• What is the difference between the Simple System Monitoring Application and SunMC?
  • SunMC mostly monitors hardware. It also allows you to manipulate the machine being monitored from the monitoring program. The Simple System Monitoring Application measures the load exerted by software on a particular machine. Also, you cannot manipulate the target machine from the Simple System Monitoring Application web page. You must log onto the target machine to make any changes.

  • Can I see what the Simple System Monitoring Application looks like without installing the software?

    Yes, simply go to http://canary.central/canary/cgi-bin/canary.cgi.

  • Can external customers use this tool? The plan is to get the Simple System Monitoring Application tool into the hands of external customers. Two methods of doing this are being discussed.

    (1) Make the Simple System Monitoring Application into a product. (2) Give the Simple System Monitoring Application away for free as part of the Open Solaris program. Which of these two methods we will pick is still under discussion.

  • I don't want to install any software on my target systems. can I still use the Simple System Monitoring Application ?

    Yes, there is an option to configure the software to run exclusively on the destination (web server) system. This approach has some performance and security concerns but will function adequately in scenarios where you are monitoring a small number of systems. The instructions on how to set this up will be detailed in the User's manual.

  • My CPU load is 100%. I killed all the runaway programs but the CPU load indicator is still red. Why?

    It takes a while for the Simple System Monitoring Application to cycle through it's update/processing cycle. You should see the indictor change within 5-10 minutes if your change fixed the problem. The graphs are on a somewhat longer cycle and can take up to 30 minutes to be redrawn with new data.

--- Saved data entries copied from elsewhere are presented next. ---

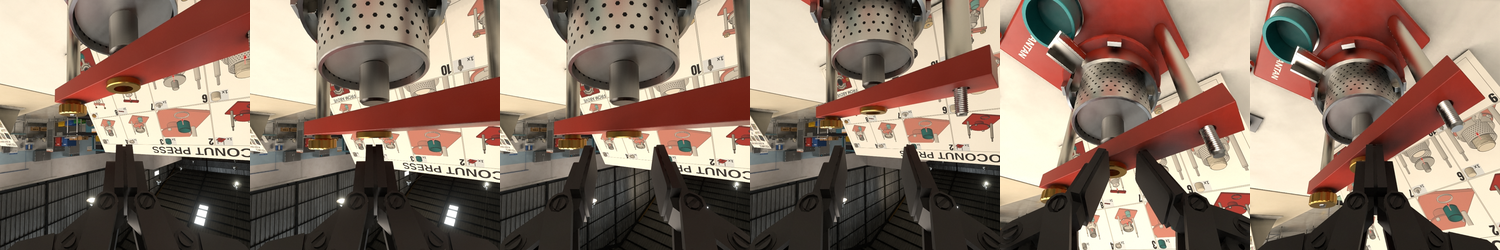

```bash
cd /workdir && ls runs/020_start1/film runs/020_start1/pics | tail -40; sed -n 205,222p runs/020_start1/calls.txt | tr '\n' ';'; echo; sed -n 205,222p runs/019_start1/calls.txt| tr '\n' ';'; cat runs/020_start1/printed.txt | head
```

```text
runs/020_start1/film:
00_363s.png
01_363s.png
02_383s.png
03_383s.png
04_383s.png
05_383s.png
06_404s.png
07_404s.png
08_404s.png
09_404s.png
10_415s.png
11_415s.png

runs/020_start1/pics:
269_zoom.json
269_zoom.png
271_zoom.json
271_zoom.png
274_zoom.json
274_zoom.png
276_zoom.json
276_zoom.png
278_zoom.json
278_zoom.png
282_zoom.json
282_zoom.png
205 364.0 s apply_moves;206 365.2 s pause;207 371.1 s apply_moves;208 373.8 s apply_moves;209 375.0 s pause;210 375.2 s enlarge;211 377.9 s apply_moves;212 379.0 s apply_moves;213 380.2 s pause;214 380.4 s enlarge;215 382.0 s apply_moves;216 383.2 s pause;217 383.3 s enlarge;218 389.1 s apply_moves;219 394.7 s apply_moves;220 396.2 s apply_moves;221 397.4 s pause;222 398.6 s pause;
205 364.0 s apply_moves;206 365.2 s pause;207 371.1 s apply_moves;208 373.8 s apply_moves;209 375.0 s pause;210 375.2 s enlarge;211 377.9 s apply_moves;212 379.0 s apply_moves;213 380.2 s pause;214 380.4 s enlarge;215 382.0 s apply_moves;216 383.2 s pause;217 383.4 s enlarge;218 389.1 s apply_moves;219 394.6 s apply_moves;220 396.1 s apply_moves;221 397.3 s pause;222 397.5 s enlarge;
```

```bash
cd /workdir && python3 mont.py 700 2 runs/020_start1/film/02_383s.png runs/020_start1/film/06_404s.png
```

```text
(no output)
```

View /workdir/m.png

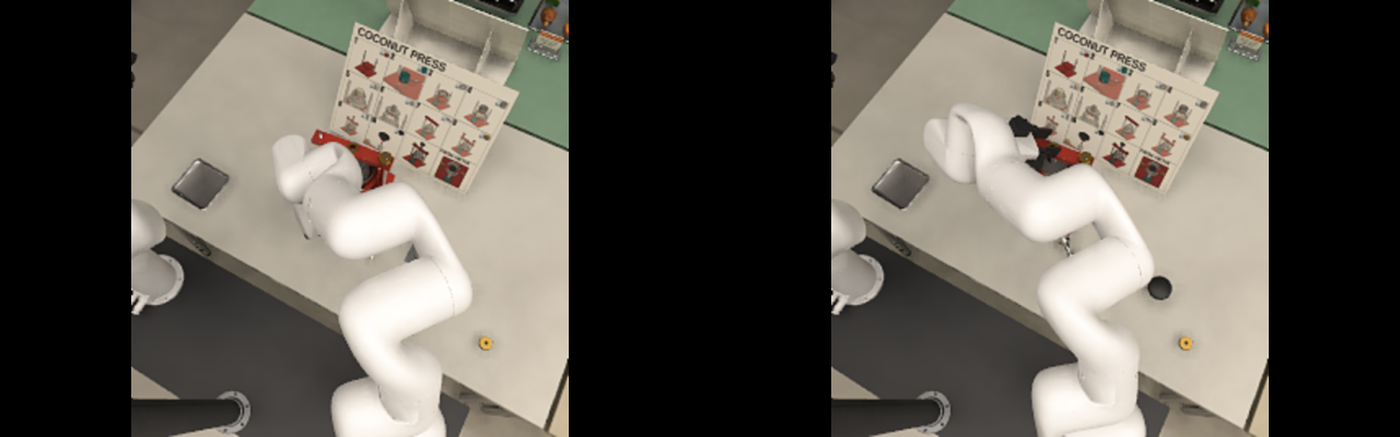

  • Is this just a tool for monitoring Sun Ray servers?

    The Simple System Monitoring Application was designed and "tuned" to solve that problem. However, you can use it to monitor the performance of any Solaris or Linux server. In fact, with some modification. the Simple System Monitoring Application could be run on HP-UX and AIX as well.

  • How do I interpret the graphs?

    That topic will be covered in the User's manual.  As a general rule of thumb, compare the graphs of the "problem" system with that of a similar system that is functioning well.  The relevant graphs will be obvious.

  • What is the significance of the number of users logged onto multiple Sun Rays?

    Do to some software issues courrently being addressed you could log out of a Sun Ray, but not have all of your processes terminated. These left over processes many times are consuming CPU load. You, the user, are unaware that this is happening. The mutiple Sun Ray user report helps you to see how many servers you are currently logged into.

  • Why show the automounts?

    If you do not add the nobrowse option to the /etc/init.d/autofs file. You could be inadvertently mounting many directories that are not needed. These extra automounts can severely affect performance. An example is instead of seeing 100-200 /home directories mounted, you could see 44,000 if you are on a Sun campus

  • What is the "low hanging fruit" to go after first when using this tool?

    Go after runaway programs first.  Then, check to make sure that you are not inadvertently automounting many unnecessary directories.  Compare the graphs for a system  during the weekday and then over the weekend.  If CPU load and number of users doesn't drop to around zero, there are other issues top deal with. Look for abnormal network traffic on either the individual network cards or on the TCP stats graph.